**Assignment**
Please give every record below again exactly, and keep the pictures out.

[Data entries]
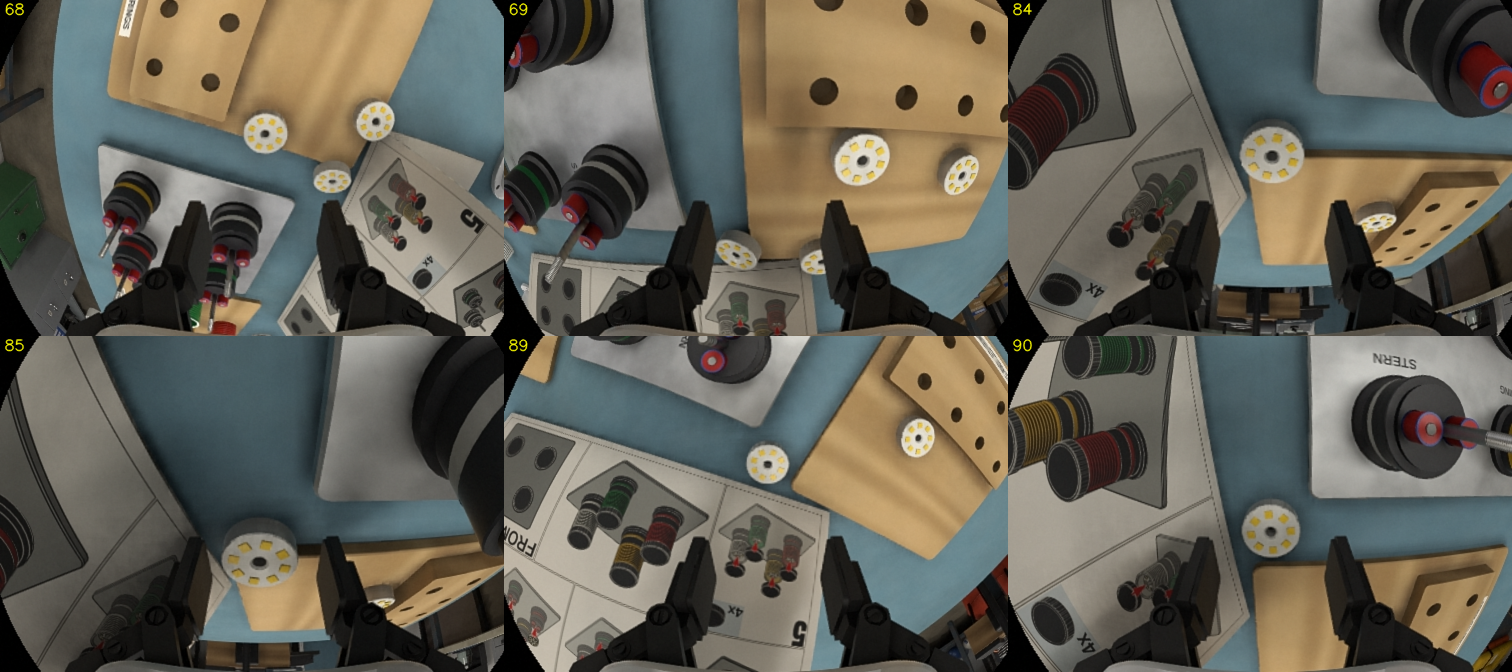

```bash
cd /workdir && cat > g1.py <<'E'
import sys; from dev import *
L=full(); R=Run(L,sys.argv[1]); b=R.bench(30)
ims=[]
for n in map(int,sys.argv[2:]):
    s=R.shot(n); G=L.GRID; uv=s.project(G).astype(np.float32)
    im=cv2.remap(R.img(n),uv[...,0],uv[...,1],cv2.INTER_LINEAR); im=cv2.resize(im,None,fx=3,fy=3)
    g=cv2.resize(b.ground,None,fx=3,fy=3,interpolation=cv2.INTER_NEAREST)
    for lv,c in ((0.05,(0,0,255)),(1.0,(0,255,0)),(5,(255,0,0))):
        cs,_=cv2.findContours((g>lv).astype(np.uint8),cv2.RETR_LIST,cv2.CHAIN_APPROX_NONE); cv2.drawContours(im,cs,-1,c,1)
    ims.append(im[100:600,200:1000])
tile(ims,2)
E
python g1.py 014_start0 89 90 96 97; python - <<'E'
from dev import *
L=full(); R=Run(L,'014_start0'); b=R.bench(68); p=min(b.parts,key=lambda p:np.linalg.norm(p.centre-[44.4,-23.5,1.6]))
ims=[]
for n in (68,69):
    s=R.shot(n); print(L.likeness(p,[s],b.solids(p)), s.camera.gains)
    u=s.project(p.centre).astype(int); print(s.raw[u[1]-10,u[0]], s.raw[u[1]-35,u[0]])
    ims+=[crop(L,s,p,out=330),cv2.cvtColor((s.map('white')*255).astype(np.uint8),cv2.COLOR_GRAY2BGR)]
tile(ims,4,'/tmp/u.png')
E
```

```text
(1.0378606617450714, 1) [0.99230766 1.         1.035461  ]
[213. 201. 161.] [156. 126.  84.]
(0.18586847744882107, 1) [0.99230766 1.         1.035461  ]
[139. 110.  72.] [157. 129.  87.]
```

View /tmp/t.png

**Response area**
```bash
cd /workdir && cat > g1.py <<'E'
import sys; from dev import *
L=full(); R=Run(L,sys.argv[1]); b=R.bench(30)
ims=[]
for n in map(int,sys.argv[2:]):
    s=R.shot(n); G=L.GRID; uv=s.project(G).astype(np.float32)
    im=cv2.remap(R.img(n),uv[...,0],uv[...,1],cv2.INTER_LINEAR); im=cv2.resize(im,None,fx=3,fy=3)
    g=cv2.resize(b.ground,None,fx=3,fy=3,interpolation=cv2.INTER_NEAREST)
    for lv,c in ((0.05,(0,0,255)),(1.0,(0,255,0)),(5,(255,0,0))):
        cs,_=cv2.findContours((g>lv).astype(np.uint8),cv2.RETR_LIST,cv2.CHAIN_APPROX_NONE); cv2.drawContours(im,cs,-1,c,1)
    ims.append(im[100:600,200:1000])
tile(ims,2)
E
python g1.py 014_start0 89 90 96 97; python - <<'E'
from dev import *
L=full(); R=Run(L,'014_start0'); b=R.bench(68); p=min(b.parts,key=lambda p:np.linalg.norm(p.centre-[44.4,-23.5,1.6]))
ims=[]
for n in (68,69):
    s=R.shot(n); print(L.likeness(p,[s],b.solids(p)), s.camera.gains)
    u=s.project(p.centre).astype(int); print(s.raw[u[1]-10,u[0]], s.raw[u[1]-35,u[0]])
    ims+=[crop(L,s,p,out=330),cv2.cvtColor((s.map('white')*255).astype(np.uint8),cv2.COLOR_GRAY2BGR)]
tile(ims,4,'/tmp/u.png')
E
```

```text
(1.0378606617450714, 1) [0.99230766 1.         1.035461  ]
[213. 201. 161.] [156. 126.  84.]
(0.18586847744882107, 1) [0.99230766 1.         1.035461  ]
[139. 110.  72.] [157. 129.  87.]
```

View /tmp/t.png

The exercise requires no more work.